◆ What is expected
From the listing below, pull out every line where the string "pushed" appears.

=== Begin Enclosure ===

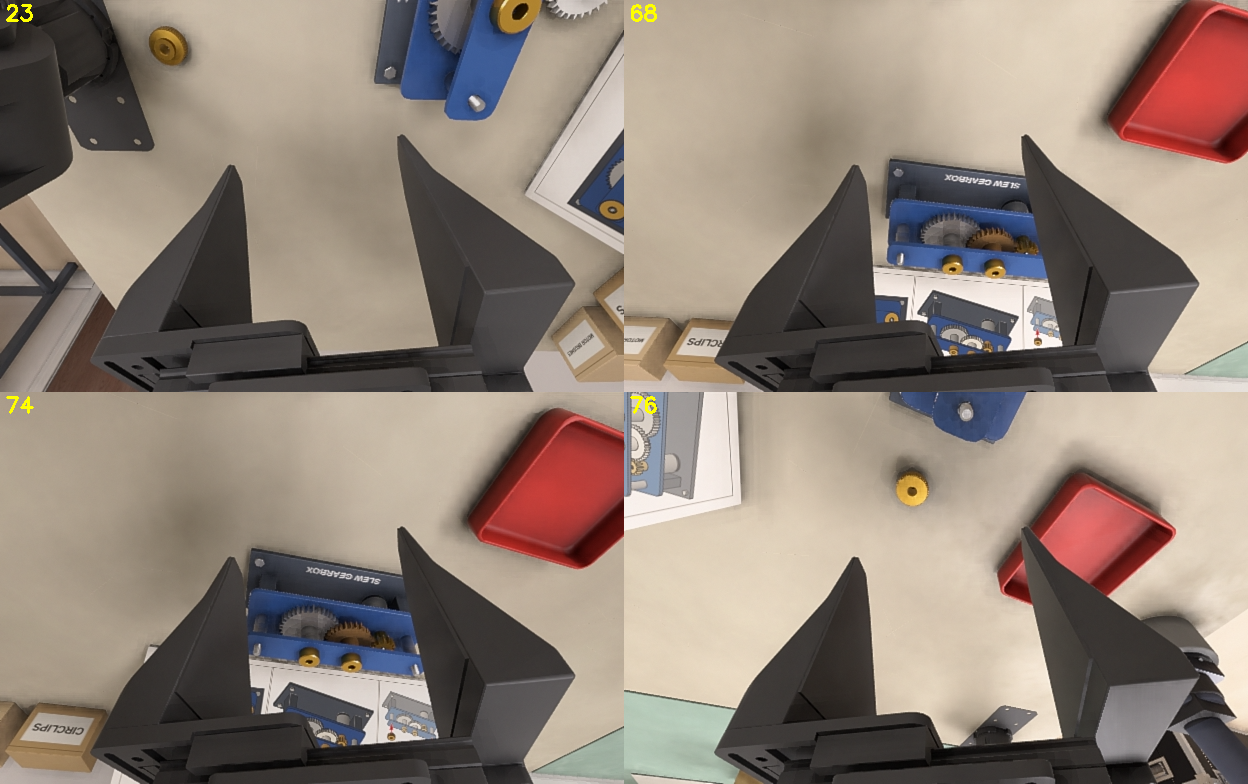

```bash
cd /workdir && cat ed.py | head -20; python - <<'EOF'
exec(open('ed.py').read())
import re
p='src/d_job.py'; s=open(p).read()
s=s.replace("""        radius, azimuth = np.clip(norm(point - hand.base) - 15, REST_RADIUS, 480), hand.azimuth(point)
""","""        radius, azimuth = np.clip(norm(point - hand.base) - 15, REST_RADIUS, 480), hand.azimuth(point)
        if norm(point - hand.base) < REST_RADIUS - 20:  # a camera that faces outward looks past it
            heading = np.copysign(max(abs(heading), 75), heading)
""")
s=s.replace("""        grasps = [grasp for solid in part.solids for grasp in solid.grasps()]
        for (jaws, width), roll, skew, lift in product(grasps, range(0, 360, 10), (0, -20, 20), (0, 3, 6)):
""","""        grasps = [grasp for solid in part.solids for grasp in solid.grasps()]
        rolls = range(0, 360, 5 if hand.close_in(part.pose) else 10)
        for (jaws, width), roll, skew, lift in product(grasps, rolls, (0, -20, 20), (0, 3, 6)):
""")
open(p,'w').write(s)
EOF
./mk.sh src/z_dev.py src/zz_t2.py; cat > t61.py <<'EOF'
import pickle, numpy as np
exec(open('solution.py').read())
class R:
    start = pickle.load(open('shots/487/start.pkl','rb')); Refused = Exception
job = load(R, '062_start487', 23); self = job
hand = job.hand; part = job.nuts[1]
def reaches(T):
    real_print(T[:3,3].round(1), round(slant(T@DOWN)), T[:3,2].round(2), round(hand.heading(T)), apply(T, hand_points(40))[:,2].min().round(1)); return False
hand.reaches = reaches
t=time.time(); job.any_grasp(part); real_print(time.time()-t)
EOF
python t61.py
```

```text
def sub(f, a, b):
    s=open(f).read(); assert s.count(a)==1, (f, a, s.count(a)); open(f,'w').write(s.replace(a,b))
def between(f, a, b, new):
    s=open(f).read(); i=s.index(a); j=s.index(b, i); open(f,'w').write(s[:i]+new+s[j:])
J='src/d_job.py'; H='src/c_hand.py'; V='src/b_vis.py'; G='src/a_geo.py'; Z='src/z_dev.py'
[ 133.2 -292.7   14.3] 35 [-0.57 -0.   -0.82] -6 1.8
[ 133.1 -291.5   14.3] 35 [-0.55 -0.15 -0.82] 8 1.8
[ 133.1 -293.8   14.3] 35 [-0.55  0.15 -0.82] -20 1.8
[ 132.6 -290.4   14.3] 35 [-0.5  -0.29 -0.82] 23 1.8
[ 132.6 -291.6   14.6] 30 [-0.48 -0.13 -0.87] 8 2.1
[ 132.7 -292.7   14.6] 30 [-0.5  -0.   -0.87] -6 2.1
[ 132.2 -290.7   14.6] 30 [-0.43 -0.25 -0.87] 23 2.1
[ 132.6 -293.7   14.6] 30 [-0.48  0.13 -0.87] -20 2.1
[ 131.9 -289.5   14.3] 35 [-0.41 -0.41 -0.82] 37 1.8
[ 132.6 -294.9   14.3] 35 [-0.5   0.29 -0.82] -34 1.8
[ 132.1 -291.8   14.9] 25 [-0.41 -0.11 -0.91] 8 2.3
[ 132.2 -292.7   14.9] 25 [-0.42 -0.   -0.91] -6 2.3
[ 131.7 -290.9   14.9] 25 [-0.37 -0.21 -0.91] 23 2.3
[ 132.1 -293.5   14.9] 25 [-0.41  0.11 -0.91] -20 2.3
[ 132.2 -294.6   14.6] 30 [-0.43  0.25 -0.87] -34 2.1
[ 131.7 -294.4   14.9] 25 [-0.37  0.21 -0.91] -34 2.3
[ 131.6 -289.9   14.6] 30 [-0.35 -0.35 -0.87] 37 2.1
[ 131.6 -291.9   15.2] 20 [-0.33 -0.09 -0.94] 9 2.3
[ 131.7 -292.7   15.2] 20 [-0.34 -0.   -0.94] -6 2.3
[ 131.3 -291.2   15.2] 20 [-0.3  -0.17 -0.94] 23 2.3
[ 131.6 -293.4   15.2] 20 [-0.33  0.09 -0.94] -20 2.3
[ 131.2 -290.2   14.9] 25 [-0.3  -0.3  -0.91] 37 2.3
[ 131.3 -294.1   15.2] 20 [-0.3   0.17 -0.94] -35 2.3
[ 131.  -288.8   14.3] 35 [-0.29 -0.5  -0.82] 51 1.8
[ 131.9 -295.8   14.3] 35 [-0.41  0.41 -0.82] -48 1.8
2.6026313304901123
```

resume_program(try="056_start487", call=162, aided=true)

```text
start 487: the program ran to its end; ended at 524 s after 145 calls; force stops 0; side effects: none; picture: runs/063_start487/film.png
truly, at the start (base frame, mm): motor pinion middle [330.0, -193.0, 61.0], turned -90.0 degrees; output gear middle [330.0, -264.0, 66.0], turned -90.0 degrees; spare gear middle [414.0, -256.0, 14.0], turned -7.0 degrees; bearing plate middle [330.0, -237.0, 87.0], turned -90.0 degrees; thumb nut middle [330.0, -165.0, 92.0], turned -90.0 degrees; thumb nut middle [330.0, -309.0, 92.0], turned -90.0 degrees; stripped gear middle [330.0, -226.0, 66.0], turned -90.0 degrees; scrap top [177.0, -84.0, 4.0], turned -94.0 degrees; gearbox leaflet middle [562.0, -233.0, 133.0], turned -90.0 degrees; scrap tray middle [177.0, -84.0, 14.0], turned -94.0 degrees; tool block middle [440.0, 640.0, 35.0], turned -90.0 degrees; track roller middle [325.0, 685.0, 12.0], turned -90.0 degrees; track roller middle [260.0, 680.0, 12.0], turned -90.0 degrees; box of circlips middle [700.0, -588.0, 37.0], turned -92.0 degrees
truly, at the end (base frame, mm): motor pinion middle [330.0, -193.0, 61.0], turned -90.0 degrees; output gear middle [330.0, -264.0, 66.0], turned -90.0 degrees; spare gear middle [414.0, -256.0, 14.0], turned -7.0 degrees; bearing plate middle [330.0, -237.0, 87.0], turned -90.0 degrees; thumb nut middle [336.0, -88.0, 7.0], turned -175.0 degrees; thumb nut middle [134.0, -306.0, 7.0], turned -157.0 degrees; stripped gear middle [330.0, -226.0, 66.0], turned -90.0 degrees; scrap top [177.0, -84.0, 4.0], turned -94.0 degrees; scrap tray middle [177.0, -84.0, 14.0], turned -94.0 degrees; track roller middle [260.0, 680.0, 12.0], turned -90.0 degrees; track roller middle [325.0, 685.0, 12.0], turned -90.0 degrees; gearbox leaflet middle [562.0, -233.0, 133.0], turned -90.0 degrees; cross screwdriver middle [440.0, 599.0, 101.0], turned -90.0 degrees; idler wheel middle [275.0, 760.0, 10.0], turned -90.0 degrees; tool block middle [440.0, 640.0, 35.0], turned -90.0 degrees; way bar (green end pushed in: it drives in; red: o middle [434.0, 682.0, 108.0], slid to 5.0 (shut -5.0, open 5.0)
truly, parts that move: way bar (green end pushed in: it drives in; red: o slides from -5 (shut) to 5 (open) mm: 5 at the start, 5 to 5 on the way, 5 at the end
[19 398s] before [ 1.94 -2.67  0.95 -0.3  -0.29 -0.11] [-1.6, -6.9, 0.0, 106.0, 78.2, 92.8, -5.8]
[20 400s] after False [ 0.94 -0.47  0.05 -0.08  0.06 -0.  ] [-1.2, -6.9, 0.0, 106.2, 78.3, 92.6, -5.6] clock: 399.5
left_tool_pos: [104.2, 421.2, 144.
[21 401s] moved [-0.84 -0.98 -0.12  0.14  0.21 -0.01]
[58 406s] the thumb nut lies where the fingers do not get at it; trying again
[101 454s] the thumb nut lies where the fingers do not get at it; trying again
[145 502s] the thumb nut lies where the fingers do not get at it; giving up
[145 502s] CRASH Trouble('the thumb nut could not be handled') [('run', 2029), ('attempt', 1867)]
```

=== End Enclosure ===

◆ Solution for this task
truly, at the end (base frame, mm): motor pinion middle [330.0, -193.0, 61.0], turned -90.0 degrees; output gear middle [330.0, -264.0, 66.0], turned -90.0 degrees; spare gear middle [414.0, -256.0, 14.0], turned -7.0 degrees; bearing plate middle [330.0, -237.0, 87.0], turned -90.0 degrees; thumb nut middle [336.0, -88.0, 7.0], turned -175.0 degrees; thumb nut middle [134.0, -306.0, 7.0], turned -157.0 degrees; stripped gear middle [330.0, -226.0, 66.0], turned -90.0 degrees; scrap top [177.0, -84.0, 4.0], turned -94.0 degrees; scrap tray middle [177.0, -84.0, 14.0], turned -94.0 degrees; track roller middle [260.0, 680.0, 12.0], turned -90.0 degrees; track roller middle [325.0, 685.0, 12.0], turned -90.0 degrees; gearbox leaflet middle [562.0, -233.0, 133.0], turned -90.0 degrees; cross screwdriver middle [440.0, 599.0, 101.0], turned -90.0 degrees; idler wheel middle [275.0, 760.0, 10.0], turned -90.0 degrees; tool block middle [440.0, 640.0, 35.0], turned -90.0 degrees; way bar (green end pushed in: it drives in; red: o middle [434.0, 682.0, 108.0], slid to 5.0 (shut -5.0, open 5.0)
truly, parts that move: way bar (green end pushed in: it drives in; red: o slides from -5 (shut) to 5 (open) mm: 5 at the start, 5 to 5 on the way, 5 at the end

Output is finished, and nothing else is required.